Caiques are very poor flyers as you mentioned. That is why they are so acrobatic! A caique only flies when necessary, and would much rather climb its way to its destination. In the wild, caiques do not fly very far at all. usually to escape a predator, so a long flight isn't needed. It is not in the nature of any caique to fly, and i guess it is Onyx's personal preference if he wants to or not. Maybe have another person stand 5 feet away from you holding your bird's favorite treat. Your bird might be coaxed to fly to that person. You step back maybe a foot, holding a treat, and repeating until it is flying long distances. At least, that is what I think might work, but i do not have any experience free-flighting with caiques, but i'll tell ya, budgies are so much fun to free-fly. If you decide to take your caique outside, make sure it has a harness on at ALL times, he might get away or get taken by a raptor. Best of luck!
 
You can teach her to target or teach a modified step up.

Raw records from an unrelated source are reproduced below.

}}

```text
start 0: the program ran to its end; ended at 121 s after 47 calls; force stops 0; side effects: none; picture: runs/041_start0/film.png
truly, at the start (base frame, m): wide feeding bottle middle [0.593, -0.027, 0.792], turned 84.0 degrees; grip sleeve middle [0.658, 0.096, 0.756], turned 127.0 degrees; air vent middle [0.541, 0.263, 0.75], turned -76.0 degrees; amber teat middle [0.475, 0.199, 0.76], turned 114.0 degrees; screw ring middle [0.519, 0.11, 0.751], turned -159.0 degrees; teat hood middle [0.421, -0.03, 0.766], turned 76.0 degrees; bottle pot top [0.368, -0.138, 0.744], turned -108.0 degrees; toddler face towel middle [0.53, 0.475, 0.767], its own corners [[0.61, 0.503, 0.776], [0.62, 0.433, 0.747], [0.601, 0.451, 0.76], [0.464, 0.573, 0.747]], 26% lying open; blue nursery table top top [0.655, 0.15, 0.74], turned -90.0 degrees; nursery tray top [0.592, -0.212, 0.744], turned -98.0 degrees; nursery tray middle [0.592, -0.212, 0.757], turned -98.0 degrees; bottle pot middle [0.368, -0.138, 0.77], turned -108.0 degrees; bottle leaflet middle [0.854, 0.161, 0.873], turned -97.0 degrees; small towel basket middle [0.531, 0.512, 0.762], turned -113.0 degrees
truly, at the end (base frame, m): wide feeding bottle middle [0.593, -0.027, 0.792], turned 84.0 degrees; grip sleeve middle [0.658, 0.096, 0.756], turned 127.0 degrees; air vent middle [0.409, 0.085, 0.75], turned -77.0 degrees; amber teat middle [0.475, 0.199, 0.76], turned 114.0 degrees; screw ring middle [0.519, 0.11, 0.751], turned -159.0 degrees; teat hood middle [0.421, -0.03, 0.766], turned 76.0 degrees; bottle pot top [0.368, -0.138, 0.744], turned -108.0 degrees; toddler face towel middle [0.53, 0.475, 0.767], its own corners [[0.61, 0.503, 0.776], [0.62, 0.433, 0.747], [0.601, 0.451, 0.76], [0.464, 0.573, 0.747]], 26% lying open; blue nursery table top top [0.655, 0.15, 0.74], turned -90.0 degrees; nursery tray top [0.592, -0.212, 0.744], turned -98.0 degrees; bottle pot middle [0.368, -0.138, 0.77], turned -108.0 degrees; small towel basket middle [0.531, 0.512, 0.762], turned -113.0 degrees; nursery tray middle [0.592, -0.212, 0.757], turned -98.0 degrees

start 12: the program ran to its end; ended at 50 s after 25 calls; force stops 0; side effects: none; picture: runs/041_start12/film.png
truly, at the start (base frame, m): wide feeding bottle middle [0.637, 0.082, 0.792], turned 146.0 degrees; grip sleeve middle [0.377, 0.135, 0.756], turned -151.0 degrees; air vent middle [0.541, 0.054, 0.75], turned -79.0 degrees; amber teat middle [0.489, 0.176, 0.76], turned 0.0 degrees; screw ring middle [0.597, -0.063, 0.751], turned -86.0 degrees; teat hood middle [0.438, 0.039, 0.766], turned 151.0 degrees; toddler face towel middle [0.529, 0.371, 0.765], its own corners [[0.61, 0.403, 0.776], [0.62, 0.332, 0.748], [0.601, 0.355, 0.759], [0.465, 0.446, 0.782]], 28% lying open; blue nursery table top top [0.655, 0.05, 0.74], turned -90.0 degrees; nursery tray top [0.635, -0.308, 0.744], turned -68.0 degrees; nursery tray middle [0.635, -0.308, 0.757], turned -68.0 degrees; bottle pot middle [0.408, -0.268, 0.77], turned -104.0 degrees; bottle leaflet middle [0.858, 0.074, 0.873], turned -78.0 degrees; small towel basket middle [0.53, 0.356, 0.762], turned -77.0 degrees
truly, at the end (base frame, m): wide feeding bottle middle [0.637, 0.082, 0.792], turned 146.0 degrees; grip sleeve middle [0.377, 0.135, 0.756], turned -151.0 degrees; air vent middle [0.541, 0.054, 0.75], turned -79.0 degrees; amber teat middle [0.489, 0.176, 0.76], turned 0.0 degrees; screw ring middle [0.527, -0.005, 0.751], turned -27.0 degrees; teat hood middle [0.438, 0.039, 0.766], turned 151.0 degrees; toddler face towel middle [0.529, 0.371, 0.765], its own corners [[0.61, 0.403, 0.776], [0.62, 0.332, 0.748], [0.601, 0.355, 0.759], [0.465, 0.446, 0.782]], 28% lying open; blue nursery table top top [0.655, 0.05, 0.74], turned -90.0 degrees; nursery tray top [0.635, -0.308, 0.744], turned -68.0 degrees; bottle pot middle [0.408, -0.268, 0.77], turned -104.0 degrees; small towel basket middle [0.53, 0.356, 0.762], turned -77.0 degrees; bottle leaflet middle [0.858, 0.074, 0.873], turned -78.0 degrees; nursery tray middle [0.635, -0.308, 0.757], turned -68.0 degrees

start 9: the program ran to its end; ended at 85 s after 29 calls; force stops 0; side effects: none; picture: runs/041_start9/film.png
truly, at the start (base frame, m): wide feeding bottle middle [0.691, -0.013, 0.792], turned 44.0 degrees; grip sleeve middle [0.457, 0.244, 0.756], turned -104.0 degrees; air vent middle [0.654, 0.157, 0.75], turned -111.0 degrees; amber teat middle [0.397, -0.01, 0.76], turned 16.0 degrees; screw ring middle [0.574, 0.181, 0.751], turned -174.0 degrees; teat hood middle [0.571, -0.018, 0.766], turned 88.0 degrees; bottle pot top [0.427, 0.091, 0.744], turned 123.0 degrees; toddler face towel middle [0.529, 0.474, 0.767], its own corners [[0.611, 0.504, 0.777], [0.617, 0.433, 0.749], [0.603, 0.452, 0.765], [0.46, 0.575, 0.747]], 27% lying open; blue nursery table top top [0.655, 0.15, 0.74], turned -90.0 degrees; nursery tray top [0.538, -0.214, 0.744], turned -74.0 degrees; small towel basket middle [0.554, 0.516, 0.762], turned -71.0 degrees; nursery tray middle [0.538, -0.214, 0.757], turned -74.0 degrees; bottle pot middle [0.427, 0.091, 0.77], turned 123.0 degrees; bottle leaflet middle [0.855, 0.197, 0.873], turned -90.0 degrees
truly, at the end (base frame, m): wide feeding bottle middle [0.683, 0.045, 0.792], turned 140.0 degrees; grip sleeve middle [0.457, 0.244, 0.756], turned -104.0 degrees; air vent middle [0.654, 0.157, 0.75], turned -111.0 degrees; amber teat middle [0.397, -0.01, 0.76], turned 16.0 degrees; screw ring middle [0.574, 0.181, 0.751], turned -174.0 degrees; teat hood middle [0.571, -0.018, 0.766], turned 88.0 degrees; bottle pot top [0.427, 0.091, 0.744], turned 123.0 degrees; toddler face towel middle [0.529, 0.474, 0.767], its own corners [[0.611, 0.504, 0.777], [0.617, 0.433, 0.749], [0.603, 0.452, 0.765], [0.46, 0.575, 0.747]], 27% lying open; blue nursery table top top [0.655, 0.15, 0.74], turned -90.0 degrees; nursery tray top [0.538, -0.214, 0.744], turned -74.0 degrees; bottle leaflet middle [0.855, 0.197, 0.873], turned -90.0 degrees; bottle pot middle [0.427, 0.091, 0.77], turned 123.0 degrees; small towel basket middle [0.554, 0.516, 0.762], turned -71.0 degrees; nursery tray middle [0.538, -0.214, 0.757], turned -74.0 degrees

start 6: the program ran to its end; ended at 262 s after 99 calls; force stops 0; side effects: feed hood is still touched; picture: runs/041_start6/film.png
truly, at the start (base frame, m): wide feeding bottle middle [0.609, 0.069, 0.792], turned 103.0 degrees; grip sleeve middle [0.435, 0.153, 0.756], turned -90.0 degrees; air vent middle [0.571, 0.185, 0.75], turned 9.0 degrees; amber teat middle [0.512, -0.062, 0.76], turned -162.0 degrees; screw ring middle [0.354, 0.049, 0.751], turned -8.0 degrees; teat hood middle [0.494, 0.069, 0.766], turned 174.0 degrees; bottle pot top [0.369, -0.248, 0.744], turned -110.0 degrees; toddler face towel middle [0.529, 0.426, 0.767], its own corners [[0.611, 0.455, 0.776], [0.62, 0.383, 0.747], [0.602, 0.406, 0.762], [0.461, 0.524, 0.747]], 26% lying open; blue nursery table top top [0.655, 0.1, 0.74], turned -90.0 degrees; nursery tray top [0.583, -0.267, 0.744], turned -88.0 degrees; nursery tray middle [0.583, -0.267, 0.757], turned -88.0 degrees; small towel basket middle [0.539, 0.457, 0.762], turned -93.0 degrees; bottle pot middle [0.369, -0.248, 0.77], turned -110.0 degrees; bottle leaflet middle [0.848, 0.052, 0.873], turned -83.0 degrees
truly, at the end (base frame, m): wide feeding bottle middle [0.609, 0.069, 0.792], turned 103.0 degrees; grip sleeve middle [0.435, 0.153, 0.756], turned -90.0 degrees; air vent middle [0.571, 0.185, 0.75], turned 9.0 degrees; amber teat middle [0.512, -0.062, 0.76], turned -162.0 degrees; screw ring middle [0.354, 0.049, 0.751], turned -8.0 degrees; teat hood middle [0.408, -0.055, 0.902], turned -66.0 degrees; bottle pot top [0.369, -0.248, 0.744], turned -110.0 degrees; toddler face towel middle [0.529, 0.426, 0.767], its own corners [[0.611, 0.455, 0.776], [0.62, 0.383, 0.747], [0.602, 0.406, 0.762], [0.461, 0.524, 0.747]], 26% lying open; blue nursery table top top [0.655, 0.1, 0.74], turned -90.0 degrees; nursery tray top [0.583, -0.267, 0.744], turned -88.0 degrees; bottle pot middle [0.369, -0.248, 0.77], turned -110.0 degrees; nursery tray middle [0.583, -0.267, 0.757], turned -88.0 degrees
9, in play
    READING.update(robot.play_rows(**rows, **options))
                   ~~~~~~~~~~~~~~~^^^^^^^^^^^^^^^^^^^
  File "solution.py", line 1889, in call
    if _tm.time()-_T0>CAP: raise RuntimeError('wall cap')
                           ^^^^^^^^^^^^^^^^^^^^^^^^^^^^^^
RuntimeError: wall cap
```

There's a website called FlyingParrotsInside and there's a lot of articles for teaching a flighted recall which you may want to do a search for.

For the modified step up, you use a phrase other than step up but use the same behavior. Once the bird understands the cue, you slowly lengthen how far your bird must step up until the bird uses their beak, they hop, they hop with a flap, there's a couple of flaps, then flight. If at any point in time your bird is hesitant, go back a step.